Steel from the three truck bays will be salvaged at Jonesville’s station 2 in Clifton Park and go into an expanded facility at the same location. (Photo submitted)

Steel from the three truck bays will be salvaged at Jonesville’s station 2 in Clifton Park and go into an expanded facility at the same location. (Photo submitted)

— Jonesville Fire District officials say the department’s aging Station 2 on Route 146A in Clifton Park is in dire need of renovation, but first the district’s taxpayers will have to approve the borrowing of over one million dollars for the project.

Plans for a significant upgrade have been drafted, and a public forum will be held on Thursday, March 22, at 7 p.m. at the station, followed bya public referendum on borrowing money for the project on April 3.

Voters turned down two previous referendums in 2006, both of which called for a completely new and larger building than what is proposed now. In July 2006, cost for the project was slated at $4.2 million. In December 2006, it was $3.8 million.

The existing station is 6,400 square feet. After the proposed renovation, which includes retention of part of the building, it would stand at 8,700 square feet. The cost for the entire project is pegged at $2.2 million, $633,000 of which will be taken from the department’s building reserve fund.The department also plans to sell a piece of property owned by the district on Center Road, leaving a cost of $1.2 that would be bonded.

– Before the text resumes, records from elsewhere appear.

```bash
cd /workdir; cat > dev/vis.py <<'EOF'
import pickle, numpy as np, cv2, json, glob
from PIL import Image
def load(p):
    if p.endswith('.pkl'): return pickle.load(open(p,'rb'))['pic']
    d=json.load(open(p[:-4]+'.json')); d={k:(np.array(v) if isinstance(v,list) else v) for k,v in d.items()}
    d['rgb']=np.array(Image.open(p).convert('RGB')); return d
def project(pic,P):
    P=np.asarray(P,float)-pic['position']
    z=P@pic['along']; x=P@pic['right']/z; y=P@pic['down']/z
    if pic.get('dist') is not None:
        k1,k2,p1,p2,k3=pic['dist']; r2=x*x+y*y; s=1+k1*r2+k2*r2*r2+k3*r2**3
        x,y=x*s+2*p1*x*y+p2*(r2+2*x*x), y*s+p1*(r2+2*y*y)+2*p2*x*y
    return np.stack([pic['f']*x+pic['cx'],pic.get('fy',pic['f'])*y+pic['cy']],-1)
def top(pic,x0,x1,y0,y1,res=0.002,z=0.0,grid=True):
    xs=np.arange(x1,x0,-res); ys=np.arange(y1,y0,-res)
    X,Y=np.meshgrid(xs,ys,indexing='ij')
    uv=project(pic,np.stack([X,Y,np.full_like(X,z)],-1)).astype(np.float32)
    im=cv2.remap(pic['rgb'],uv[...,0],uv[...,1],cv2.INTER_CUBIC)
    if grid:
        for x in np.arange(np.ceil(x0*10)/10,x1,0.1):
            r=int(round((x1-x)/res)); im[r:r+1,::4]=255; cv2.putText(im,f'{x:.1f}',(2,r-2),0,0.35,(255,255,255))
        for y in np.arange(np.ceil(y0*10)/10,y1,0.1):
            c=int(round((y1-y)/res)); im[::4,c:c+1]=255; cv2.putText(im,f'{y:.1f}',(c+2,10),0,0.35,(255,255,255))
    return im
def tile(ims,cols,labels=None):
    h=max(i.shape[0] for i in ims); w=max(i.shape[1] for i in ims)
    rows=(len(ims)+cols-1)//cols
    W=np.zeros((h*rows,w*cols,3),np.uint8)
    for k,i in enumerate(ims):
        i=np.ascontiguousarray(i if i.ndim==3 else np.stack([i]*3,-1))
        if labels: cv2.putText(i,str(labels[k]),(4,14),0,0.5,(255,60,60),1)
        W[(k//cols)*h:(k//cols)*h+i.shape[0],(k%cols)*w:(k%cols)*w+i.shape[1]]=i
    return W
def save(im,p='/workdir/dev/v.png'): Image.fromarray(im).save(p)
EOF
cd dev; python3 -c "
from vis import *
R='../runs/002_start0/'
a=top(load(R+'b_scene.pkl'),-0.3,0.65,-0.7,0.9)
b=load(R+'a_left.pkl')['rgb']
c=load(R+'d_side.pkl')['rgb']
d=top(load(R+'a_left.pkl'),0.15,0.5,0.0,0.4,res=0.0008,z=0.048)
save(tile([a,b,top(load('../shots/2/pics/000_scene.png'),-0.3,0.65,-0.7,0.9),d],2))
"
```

Residents of the district will have the chance to vote on that borrowing.

To aid in the decision making process, a committee of 16 people was formed. Eight members of the committee were from the fire district, and eight were taxpayers. The previous referendums did not involve a committee that included taxpayers.

“The building is not getting any younger. The committee looked at nine options including moving to somewhere else, having a dual building with the town and fixing what we have. We’ve looked at all the costs,” said Jim Miller, chairman of the board of fire commissioners, of options for the nearly 40-year-old building.